Она посидела немного в таком состоянии, не думая о Мюрье, о наступлении красных, об умирающем лагере и о дороге, которая ей предстояла. Потом встала и пошла к себе в палатку. Кармен сидела на кровати, и по ее лицу катились крупные молчаливые слезы.
– Что же ты не спишь?… – ласково спросила Фани.
Испанка не ответила. Фани медленно разделась, погасила лампу и легла. Морфий незаметно погрузил ее в сон.
Она проснулась поздно, с головной болью, но достаточно бодрой, чтобы тотчас встать с постели. Увидела неизменное синее испанское небо, ослепительное солнце, выжигавшее последнюю растительность на красных глинах и песках пустынной степи. Увидела она и монахов из ордена святого Бруно, которые выносили трупы из палаток и таскали их в овражек, к ямам, вырытым ими за ночь. Они были невообразимо грязные, их почерневшие высохшие тела проглядывали сквозь ветхие и дырявые рясы. Один из них приветствовал ее ужасным «Memento mori».[56]
– Когда будут хоронить дона Сантьяго? – спросила Фани за умываньем, пока Кармен поливала ей на руки воду.
– Монахи его уже похоронили, – ответила девушка. – Больше ждать было нельзя.
– Тем лучше, – сказала Фани. – Мне трудно было бы выдержать эти похороны, дон Сантьяго был мне очень близок.
Кармен кивнула головой, но ничего не сказала.
– А отец Херонимо? – спросила Фани, плеская водой себе в лицо. – Его тоже похоронили?
– Похоронили, – сказала девушка.
– Кто его отпевал?
– Никто.
– Почему?
– Потому что он совершил смертный грех, посягнул на свою жизнь.
– Только поэтому?
– И потому, что он отрекся от бога, – мрачно объяснила испанка.
– Кто тебе это сказал?
– Отец Эредиа.
– Свари кофе, – сказала Фани, вытеревшись и бросая полотенце на руки девушке. – И не уходи далеко от палатки.

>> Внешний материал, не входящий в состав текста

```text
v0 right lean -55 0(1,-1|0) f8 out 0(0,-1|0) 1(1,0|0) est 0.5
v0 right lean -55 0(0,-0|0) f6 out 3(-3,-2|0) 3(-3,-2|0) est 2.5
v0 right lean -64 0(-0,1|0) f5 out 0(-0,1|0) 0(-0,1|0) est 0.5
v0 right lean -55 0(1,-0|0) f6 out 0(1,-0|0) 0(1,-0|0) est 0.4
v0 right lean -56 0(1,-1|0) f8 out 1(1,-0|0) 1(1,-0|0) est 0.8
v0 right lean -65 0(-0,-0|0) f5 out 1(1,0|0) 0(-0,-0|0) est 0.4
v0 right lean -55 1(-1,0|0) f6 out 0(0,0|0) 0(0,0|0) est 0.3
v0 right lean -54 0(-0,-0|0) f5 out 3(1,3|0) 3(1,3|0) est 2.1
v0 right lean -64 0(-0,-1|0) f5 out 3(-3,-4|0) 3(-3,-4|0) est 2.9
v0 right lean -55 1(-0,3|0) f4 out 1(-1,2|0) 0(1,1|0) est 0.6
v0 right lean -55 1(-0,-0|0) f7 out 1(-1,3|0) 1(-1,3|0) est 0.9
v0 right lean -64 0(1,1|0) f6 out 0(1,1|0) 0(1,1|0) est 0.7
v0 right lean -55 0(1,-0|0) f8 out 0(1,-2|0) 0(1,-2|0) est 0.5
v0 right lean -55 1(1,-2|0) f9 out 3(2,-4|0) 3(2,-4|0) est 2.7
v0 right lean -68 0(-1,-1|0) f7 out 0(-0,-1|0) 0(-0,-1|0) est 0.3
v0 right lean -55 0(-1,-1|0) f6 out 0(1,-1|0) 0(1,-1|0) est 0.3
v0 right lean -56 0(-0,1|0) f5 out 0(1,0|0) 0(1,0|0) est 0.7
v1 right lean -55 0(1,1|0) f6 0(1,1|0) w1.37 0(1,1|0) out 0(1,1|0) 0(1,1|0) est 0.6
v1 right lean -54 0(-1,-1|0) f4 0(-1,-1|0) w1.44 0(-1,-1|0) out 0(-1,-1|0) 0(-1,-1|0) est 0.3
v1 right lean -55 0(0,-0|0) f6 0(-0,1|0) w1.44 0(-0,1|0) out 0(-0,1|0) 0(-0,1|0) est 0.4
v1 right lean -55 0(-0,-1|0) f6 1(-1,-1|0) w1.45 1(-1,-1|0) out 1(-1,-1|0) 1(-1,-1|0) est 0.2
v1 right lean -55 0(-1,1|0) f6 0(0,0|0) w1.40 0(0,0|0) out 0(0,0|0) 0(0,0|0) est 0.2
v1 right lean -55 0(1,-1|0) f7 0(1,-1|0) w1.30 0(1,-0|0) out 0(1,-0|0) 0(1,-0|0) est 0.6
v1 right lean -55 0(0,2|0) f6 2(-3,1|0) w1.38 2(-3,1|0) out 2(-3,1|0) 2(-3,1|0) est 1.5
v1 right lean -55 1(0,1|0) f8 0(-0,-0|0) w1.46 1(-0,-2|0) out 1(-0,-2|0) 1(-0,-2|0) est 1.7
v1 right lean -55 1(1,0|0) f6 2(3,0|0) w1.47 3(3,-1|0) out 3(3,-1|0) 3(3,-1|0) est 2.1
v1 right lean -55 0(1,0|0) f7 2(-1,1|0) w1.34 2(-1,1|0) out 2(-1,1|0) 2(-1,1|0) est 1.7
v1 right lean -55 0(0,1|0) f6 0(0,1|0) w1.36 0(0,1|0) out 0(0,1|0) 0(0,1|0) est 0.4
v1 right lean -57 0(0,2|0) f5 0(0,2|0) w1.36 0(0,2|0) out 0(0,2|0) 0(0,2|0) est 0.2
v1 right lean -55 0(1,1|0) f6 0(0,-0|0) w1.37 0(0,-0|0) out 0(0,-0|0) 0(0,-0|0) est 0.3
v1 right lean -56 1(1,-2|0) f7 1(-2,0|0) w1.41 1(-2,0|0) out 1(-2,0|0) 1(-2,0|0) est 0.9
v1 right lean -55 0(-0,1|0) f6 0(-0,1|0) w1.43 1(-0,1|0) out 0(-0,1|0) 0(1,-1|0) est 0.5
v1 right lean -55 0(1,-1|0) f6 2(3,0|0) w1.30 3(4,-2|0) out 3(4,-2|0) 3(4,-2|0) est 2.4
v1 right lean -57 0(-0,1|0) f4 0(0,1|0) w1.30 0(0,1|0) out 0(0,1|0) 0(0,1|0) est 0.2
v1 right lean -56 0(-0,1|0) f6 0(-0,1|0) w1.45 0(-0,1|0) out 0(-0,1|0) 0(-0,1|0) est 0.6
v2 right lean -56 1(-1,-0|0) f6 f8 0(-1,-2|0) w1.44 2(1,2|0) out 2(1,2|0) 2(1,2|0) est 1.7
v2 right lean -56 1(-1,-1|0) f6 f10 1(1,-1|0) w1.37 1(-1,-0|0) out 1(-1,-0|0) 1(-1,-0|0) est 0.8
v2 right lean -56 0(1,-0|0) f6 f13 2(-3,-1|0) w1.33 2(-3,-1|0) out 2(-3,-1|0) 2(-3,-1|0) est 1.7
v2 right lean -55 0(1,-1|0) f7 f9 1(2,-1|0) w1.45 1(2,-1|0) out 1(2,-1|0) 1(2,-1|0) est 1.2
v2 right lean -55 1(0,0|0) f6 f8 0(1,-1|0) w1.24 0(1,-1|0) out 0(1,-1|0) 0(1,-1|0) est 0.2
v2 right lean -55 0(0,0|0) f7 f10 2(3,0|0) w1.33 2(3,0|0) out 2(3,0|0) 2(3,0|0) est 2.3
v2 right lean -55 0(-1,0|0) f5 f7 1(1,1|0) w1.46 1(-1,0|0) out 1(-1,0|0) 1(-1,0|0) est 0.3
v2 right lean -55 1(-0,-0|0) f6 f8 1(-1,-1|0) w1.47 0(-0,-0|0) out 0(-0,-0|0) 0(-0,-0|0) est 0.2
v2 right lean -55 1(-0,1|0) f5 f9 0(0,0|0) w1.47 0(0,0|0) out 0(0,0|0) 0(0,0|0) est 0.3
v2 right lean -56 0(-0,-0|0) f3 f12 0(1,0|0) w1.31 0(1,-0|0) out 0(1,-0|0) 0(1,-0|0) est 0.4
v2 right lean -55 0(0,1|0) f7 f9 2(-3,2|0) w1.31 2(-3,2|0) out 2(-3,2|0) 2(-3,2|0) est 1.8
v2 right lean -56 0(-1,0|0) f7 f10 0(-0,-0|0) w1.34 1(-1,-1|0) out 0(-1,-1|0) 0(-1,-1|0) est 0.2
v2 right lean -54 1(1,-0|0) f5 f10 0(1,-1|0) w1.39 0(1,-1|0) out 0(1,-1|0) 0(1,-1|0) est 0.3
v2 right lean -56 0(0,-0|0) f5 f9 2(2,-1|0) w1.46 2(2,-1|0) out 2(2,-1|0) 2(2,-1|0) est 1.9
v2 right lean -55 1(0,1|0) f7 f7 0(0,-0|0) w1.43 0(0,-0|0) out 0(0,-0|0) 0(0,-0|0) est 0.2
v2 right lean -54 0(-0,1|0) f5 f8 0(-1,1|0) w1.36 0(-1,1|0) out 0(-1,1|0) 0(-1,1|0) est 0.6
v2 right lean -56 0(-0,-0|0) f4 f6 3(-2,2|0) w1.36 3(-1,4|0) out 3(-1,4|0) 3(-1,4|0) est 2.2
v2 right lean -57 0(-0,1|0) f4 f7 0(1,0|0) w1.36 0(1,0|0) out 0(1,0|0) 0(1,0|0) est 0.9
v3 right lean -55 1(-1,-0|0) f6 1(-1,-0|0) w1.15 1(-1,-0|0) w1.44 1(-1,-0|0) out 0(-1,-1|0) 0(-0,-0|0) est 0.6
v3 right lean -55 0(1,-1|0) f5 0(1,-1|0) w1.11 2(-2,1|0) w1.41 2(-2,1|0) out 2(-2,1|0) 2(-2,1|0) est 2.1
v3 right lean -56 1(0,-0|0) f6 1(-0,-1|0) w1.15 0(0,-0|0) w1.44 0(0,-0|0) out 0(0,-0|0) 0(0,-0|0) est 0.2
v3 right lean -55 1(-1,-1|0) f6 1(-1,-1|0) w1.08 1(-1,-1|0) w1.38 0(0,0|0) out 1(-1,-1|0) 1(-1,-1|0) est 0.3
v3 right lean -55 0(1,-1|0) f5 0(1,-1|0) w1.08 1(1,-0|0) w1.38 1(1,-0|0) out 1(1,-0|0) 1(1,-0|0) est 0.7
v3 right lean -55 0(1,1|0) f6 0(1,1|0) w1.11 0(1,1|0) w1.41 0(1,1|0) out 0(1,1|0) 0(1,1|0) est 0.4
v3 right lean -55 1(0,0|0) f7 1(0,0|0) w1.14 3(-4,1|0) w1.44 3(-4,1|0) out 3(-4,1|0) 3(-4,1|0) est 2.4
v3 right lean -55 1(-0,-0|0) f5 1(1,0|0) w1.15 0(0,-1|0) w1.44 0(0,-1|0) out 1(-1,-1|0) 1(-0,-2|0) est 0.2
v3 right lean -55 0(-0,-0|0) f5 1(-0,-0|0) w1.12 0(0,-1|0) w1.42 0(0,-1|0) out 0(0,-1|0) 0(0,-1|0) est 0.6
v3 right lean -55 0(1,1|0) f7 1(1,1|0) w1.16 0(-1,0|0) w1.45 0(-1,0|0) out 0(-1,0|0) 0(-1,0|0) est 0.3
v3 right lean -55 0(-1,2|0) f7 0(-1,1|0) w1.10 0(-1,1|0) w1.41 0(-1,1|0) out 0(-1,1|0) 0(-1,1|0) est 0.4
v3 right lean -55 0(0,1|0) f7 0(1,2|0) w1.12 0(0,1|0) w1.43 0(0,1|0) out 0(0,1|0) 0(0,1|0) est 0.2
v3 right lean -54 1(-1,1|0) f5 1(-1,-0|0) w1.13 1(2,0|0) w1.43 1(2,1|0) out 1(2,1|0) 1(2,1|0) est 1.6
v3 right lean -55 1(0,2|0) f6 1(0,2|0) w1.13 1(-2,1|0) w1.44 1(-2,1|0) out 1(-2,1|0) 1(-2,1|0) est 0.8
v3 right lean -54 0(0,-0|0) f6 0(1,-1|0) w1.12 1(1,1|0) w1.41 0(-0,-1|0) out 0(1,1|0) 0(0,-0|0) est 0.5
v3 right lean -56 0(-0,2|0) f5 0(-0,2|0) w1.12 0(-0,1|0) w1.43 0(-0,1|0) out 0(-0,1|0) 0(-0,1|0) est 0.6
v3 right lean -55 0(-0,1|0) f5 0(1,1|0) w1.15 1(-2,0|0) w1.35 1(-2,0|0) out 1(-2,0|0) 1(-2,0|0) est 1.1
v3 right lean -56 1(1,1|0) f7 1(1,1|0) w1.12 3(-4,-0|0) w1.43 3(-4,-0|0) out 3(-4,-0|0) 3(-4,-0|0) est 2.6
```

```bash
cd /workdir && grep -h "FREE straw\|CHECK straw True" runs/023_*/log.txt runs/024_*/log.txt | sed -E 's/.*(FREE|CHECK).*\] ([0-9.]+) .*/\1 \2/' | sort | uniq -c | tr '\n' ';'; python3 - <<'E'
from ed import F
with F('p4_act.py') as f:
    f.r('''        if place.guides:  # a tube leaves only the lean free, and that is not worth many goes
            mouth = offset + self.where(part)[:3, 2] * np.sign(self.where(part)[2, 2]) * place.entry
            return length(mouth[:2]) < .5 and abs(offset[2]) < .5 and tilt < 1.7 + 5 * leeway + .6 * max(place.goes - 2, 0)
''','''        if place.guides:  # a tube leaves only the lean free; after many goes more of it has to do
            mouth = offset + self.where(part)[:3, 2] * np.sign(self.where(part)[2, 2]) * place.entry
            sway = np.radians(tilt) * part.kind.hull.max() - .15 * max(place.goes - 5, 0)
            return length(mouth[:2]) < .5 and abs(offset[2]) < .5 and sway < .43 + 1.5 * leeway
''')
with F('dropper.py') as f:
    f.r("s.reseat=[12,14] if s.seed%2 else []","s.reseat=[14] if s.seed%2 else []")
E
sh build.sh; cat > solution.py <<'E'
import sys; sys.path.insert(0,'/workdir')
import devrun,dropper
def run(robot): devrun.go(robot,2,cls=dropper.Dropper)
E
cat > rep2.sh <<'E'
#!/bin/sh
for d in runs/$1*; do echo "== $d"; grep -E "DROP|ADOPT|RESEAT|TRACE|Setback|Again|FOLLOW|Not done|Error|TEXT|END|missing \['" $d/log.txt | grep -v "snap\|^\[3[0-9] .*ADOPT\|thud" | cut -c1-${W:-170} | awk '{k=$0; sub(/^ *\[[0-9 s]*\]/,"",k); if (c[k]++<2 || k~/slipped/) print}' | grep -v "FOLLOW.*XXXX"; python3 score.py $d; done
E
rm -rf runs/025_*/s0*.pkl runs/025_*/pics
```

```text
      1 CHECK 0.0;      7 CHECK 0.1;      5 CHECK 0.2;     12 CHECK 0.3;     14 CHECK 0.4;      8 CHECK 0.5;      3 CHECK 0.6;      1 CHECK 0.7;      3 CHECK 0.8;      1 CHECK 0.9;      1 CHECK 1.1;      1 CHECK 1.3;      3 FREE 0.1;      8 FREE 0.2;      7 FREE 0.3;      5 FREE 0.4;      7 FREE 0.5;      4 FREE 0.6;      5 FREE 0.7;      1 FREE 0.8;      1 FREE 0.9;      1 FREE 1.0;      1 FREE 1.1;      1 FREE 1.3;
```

Мы можем поехать в любую минуту… Поняла?
Она выпила кофе перед палаткой и, глядя на монахов, которые все носили и носили трупы в овражек, опять стала думать об Эредиа.
Наконец она видела его таким, какой он есть в действительности. Это безумец, бесплодный человеческий дух, отрицание жизни, всякой радости и счастья… Теперь она видела, что это бесчувственный и злой жрец мрака, небытия и смерти, за которой стоит жестокое, холодное и безнадежное ничто. Вся метафизика, вся мораль, все безумное самоотрицание Эредиа построены на бессмертии души, которого никто не видел и не доказал, которое противоречит разуму и, следовательно, само есть ничто. Оливарес покончил самоубийством от ужаса перед этим ничто. Доминго бежал, чтобы бороться против этого ничто. Вся республиканская Испания поднимается, чтобы защитить себя от бессмыслицы и жестокости этого ничто.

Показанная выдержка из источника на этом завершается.